No es casualidad que hoy en redes sociales la sociedad reclame prisión para la madre de la víctima por no haber denunciado su desaparición, invisibilizado la responsabilidad del progenitor y del femicida.

Reducir este tipo de violencias a un problema de seguridad pública es una simplificación peligrosa que ignora las raíces profundas de estos fenómenos. Si bien la seguridad es un aspecto importante, abordar la violencia de género y el adultocentrismo requiere un enfoque integral que examine las estructuras de poder, las normas culturales y la educación desde una perspectiva de género y de infancias.

Las niñas que nos duelen

Un femicidio infantil siempre nos recordara a Sabina Condori, aún más cuando el desprecio por su vida desecha su pequeño cuerpo en un descampado como se hace con la basura. Sabina nos duele porque es un simbolo del abandono, de la oscuridad que la puso en peligro, de la marginalidad y la crueldad que se cobro su vida. Pero a su vez, un pequeño cuerpo calcinado y la posible vinculación de un pastor evangelista nos duele como Zoe en un contexto de desprotección y de violencia del que reparamos despúes de que fue demasiado tarde. La situación de una niña a merced de un hogar monomarental donde la responsabilidad recayó en una mujer con consumos problemáticos y prostitución que terminó en la tragedia que podría haber sido evitable.

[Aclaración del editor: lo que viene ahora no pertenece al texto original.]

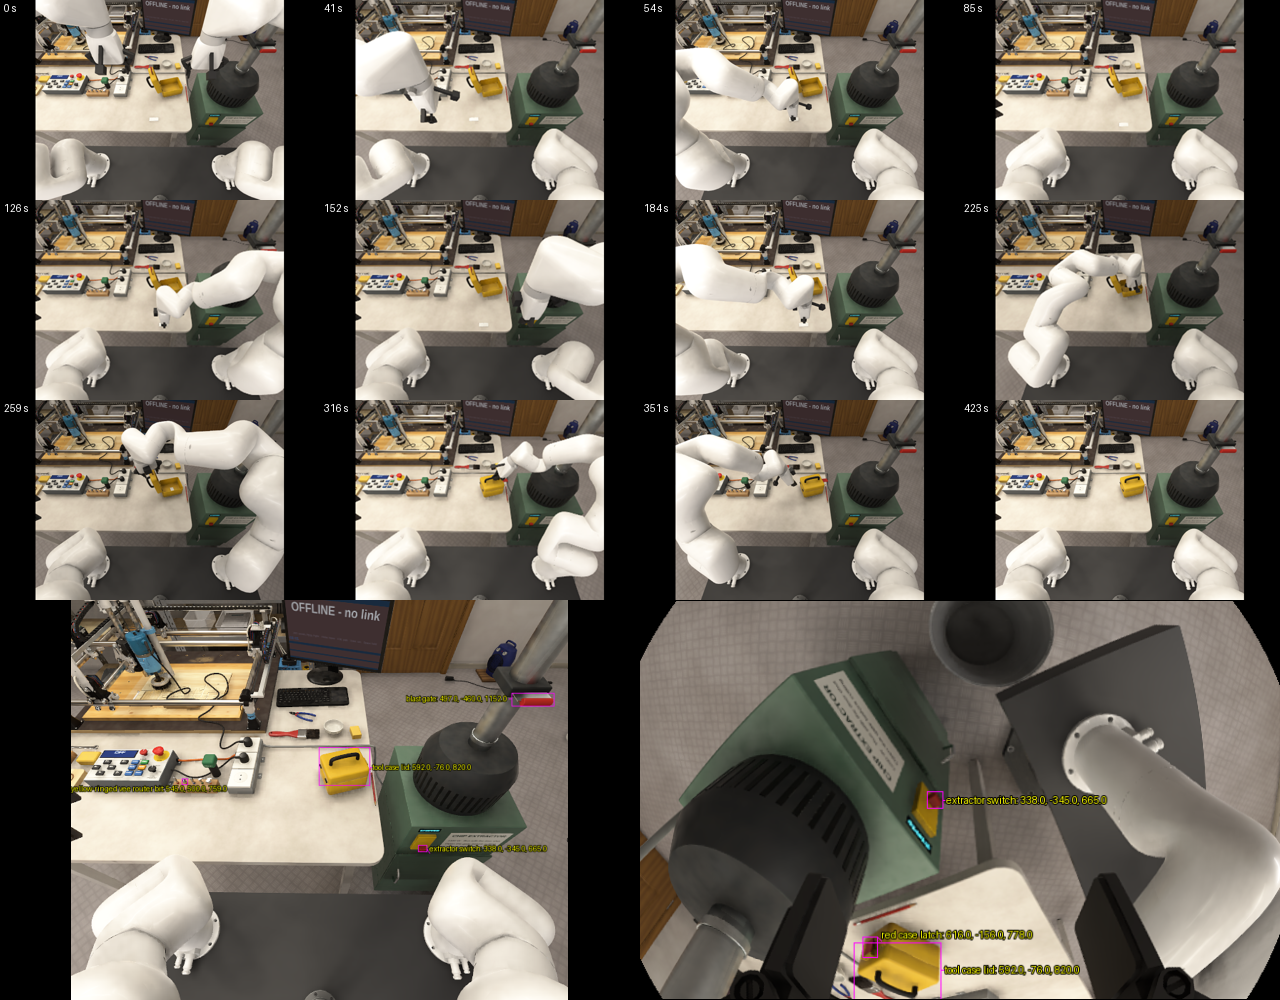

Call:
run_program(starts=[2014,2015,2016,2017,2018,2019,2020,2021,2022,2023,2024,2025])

En medio de tantas preguntas sin responder de este caso cabe preguntarnos ¿Qué estamos haciendo para prevenir estos desenlaces? ¿Cuánto penetra la política de la banalización, del descarte, del desecho que imprime cruelmenente el patriarcado sobre las vidas y los cuerpos de las mujeres, niñeces y diversidades? ¿Cómo protegemos a estas niñas de una sociedad que comparte el cuerpo de una víctima desechado y repite por ignorancia que la violencia no tiene género?

La memoria de la joven calcinada en La Rioja merece más que ser objeto de morbo y rumores. Merece justicia y un compromiso real de parte de todas y todos nosotros para construir un mundo en el que ninguna niña o mujer sufra una tragedia similar. Es hora de poner fin a la desigualdad estructural que perpetua el adultocentrismo y la violencia de género, y este caso debe ser un llamado de atención que no podemos ignorar.